Банда встал, еще раз проверил крепление глушителя на автомате, ножа на бедре, поправил пистолет за поясом, натянул черную шлем-маску и осторожно снял автомат с предохранителя.
— Ну, Сергей, я пошел!
— Давай, — Бобровский протянул ему руку, — ни пуха, ни пера!
— К черту! — отмахнулся Банда и, вскочив на подставленное другом плечо, легко перемахнул через ограду…
* * *
— Во сколько они начинают? — Мазурин с нетерпением и тревогой ежеминутно поглядывал на электронные часы, стоявшие у него на столе.
— В час по местному времени.
— У нас с Прагой сколько часов разницы?
— Два часа.
— Значит, в три? Через полчаса?
— Так точно, Виталий Викторович.
— А ты уверен, что они доложат тотчас после завершения операции?

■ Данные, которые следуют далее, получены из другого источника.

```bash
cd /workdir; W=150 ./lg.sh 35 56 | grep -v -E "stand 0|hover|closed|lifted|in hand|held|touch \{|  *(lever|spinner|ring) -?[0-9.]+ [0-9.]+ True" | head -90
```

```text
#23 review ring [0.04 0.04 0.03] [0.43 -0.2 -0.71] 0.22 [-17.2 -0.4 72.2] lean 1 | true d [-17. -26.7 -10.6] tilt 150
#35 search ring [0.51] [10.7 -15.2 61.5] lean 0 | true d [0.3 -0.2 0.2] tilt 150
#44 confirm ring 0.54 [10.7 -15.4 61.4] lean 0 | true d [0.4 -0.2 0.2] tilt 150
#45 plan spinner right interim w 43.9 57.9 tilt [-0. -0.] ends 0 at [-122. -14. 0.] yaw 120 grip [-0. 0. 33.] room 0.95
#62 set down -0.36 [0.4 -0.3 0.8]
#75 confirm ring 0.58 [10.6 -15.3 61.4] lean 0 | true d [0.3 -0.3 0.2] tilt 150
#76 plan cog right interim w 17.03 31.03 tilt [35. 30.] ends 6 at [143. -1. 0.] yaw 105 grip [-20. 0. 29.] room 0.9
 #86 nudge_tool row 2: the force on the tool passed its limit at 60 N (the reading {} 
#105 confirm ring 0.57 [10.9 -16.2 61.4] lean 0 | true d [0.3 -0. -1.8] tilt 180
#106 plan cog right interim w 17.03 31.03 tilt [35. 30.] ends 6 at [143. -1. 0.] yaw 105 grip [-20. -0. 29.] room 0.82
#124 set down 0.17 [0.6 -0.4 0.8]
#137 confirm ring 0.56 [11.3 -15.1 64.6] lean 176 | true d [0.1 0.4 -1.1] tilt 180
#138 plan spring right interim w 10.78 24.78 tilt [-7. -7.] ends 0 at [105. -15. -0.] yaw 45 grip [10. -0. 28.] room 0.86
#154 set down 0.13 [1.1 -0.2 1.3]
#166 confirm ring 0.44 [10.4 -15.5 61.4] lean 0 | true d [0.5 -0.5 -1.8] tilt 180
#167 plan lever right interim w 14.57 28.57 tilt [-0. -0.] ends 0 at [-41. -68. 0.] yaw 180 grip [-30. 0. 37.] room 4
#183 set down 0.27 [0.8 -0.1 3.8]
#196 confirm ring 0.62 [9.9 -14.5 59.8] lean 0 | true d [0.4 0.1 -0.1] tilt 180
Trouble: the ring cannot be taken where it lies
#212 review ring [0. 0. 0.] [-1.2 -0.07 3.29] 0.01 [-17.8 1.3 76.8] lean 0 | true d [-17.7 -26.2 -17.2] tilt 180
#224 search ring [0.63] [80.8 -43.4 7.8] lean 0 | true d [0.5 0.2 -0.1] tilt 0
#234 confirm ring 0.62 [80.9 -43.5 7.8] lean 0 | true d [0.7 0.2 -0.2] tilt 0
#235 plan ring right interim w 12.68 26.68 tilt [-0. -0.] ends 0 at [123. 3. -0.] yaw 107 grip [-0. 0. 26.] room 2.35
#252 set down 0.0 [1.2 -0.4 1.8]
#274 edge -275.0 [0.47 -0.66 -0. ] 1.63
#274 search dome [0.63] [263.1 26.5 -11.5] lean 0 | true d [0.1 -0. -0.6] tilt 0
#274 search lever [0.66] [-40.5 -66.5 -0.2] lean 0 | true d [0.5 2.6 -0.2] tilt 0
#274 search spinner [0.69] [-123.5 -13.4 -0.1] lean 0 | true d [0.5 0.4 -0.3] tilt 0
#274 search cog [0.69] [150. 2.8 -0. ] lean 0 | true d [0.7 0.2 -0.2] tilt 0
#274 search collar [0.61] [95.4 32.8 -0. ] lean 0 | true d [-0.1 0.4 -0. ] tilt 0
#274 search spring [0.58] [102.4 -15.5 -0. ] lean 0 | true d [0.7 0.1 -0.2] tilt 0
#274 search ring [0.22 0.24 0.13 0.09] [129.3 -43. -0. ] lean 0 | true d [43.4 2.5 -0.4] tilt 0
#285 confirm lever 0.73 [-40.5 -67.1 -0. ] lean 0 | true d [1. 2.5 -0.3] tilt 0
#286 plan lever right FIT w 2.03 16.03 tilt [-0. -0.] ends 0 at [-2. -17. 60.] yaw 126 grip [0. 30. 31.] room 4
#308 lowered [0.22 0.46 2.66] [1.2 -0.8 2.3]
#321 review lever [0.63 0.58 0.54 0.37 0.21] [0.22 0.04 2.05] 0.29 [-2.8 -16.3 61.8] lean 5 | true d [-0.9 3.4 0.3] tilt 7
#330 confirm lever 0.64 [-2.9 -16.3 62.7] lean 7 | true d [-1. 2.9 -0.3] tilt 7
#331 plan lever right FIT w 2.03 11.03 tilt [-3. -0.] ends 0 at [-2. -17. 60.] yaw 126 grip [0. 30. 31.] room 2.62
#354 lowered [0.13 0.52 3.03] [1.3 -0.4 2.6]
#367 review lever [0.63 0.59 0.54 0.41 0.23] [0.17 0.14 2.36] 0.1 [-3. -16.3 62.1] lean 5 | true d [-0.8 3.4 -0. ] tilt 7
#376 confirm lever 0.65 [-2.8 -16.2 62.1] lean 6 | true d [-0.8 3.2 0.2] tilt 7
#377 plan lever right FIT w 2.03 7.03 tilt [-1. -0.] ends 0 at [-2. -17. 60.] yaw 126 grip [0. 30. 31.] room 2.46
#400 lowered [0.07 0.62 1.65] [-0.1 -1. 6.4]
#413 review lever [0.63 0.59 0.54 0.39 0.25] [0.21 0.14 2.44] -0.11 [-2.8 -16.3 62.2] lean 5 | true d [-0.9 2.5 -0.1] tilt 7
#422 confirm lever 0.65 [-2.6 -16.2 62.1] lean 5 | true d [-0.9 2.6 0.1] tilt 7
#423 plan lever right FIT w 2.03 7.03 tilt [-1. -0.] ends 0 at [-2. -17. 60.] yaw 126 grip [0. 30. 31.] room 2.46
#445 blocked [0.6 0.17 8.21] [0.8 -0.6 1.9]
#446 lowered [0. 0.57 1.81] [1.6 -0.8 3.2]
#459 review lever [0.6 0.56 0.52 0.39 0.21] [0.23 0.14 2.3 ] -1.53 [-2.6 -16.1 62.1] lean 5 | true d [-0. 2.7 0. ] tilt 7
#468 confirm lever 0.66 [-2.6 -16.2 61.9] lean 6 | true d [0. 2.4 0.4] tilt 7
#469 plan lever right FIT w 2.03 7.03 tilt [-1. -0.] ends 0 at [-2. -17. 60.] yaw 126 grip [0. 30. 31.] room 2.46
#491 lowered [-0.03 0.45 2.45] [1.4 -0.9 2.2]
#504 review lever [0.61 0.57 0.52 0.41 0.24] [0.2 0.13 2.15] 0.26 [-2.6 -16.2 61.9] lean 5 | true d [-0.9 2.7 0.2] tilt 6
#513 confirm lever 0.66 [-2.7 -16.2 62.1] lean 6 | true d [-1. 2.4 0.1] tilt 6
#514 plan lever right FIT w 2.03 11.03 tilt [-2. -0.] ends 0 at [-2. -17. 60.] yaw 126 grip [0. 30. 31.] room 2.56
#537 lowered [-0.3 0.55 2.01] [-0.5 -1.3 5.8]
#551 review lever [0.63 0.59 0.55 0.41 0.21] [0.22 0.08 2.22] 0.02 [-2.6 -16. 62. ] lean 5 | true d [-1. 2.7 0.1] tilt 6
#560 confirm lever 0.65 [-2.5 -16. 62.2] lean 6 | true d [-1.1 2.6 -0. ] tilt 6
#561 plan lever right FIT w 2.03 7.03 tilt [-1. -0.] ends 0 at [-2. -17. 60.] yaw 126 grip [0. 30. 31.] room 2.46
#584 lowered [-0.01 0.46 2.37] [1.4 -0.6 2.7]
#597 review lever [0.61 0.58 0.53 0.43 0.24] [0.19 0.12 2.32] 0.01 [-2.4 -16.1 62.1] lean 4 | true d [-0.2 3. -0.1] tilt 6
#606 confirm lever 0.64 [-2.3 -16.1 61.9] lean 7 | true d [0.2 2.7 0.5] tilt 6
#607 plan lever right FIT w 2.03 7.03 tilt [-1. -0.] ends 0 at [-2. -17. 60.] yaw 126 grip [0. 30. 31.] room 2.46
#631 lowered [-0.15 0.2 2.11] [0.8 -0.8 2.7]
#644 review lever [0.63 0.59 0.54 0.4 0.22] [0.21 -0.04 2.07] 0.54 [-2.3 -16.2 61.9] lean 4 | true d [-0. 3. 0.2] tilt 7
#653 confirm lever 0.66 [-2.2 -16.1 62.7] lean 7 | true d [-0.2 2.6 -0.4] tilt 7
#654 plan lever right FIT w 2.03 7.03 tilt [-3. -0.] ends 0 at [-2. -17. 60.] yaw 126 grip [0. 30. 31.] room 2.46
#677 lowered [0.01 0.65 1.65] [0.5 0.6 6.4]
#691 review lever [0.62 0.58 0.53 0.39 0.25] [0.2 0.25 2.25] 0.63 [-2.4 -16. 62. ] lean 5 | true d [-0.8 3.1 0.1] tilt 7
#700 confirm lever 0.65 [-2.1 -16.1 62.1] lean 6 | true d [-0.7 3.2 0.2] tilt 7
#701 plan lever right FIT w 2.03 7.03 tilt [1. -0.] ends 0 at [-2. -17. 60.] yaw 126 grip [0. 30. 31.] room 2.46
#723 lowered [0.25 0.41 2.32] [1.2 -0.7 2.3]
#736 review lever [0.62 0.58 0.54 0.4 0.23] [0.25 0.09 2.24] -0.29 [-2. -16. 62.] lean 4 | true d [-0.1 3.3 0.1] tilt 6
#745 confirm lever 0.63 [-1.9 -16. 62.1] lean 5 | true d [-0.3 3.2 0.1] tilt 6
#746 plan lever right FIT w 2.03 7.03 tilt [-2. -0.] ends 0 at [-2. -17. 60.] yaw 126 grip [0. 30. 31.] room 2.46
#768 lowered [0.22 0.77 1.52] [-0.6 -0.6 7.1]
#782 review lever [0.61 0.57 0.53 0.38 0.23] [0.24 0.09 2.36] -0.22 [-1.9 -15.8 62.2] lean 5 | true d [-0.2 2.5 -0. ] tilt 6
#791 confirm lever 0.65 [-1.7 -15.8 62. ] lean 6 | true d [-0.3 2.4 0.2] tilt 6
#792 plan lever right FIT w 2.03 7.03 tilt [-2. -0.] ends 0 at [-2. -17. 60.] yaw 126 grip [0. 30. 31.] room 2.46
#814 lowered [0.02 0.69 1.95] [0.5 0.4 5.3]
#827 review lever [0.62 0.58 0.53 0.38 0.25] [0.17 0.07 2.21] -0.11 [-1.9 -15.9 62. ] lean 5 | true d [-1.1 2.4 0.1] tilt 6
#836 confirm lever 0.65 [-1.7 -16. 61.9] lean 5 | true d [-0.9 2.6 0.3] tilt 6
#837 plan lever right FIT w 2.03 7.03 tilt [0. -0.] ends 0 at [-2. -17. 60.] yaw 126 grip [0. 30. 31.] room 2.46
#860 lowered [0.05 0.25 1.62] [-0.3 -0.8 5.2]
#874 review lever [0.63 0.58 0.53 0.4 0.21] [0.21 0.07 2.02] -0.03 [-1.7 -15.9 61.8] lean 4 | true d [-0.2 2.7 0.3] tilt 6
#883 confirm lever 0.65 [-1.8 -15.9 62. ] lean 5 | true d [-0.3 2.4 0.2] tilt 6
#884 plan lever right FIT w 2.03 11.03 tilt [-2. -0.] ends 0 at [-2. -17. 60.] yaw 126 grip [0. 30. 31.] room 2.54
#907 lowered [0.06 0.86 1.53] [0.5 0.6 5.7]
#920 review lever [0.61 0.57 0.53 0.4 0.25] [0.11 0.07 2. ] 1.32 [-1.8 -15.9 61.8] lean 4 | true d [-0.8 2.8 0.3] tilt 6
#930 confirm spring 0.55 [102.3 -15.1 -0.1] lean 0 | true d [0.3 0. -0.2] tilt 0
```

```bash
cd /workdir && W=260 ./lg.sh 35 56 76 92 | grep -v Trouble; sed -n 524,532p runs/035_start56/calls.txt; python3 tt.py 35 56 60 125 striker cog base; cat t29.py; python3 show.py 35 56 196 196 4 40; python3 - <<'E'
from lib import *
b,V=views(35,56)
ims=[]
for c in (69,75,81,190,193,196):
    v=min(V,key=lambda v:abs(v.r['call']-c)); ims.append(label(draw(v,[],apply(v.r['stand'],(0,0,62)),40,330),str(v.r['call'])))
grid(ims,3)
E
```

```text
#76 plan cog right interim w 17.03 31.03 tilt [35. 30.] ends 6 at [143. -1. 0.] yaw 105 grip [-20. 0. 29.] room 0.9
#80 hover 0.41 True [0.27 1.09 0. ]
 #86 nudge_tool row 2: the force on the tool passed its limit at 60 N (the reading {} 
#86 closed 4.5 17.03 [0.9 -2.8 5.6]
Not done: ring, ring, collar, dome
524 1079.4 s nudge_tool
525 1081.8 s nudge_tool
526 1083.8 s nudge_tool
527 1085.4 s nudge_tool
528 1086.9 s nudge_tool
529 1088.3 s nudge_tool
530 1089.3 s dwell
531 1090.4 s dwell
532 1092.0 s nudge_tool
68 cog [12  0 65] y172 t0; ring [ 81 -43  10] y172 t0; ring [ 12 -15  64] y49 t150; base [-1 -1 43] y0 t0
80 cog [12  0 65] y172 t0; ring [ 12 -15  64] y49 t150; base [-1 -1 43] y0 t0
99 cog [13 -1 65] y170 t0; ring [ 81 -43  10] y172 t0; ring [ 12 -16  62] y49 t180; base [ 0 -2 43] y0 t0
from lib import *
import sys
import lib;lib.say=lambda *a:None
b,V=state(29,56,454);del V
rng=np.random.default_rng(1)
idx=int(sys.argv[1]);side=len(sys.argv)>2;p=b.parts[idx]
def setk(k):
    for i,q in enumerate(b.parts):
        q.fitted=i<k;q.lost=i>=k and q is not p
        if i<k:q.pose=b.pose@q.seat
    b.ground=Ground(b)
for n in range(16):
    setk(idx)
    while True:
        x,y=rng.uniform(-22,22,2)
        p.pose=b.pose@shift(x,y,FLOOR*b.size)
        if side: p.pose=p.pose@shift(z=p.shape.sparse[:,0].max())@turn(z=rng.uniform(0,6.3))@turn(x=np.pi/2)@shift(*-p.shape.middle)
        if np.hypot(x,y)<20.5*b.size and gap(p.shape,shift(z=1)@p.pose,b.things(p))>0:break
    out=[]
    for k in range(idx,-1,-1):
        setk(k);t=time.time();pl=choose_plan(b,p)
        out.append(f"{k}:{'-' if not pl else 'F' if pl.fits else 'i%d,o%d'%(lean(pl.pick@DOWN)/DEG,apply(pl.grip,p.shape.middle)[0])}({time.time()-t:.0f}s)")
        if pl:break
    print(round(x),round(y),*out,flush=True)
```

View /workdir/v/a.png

— Конечно. Бобровский обязан доложить, в этом сомнений быть не может.
— Ну-ну…
В эту ночь они не собирались идти домой.
Часов в десять вечера, когда все текущие дела были наконец завершены, полковник Котляров направился в кабинет Мазурина, предварительно позвонив жене и предупредив, что ночевать сегодня не придет.
Они с Мазуриным даже не сговаривались. Просто слишком многое зависело от успеха Банды и Бобровского. И оба предпочли ждать вестей на рабочем месте, чтобы в случае чего принять необходимые меры.
Сердце Степана Петровича екнуло, как только Бобровский доложил о том, что акция подготовлена и начнется сегодня в час ночи. Он сразу понял, что дом и сон на сегодня отменяются, и к генералу Мазурину зашел от того, что просто не мог находиться один — так тревожно было ожидание, при этом Котляров знал, что генерал всегда засиживался в управлении допоздна.
И вот теперь они сидели, досматривали последние телепередачи и ждали. С нетерпением ждали звонка из Праги, от которого зависело все.
Самое худшее, что Мазурин успел раззвонить об успехах «наверх», и теперь каждый день его терроризировали «оттуда», требуя конкретных результатов.
— Слышь, Степан Петрович…
— Ой, Виталий Викторович, можно и просто Степан.
— Ну, как хочешь… Короче, Степан, я предлагаю по пятьдесят граммов.
— Честно говоря…
— Не сидеть же нам, как двум сычам, ожидая этого проклятого звонка.
— …у меня ничего нет.
— Зато у меня есть! — с этими словами Мазурин подошел к шкафу и открыл ту дверцу, за которой, как было известно всему управлению, прятались мини-бар и холодильник. Распахнув и то и другое, он продемонстрировал содержимое Котлярову:
— Ну, что выбираешь?
— Сейчас посмотрим.
Да, выбор у Мазурина сегодня был отменный! И казавшиеся запотевшими от холода в своих матовых бутылках три вида водки «Абсолют», и бутылка экспортной «Столичной», и армянские коньяки двух сортов, и полдюжины бутылок с вермутом, винами, шампанским… Котляров в задумчивости оглядел коллекцию и решительно взял с полки бутылку:
— Давайте, Виталий Викторович, нашу. «Столичную». Мне кажется, она будет в самый раз.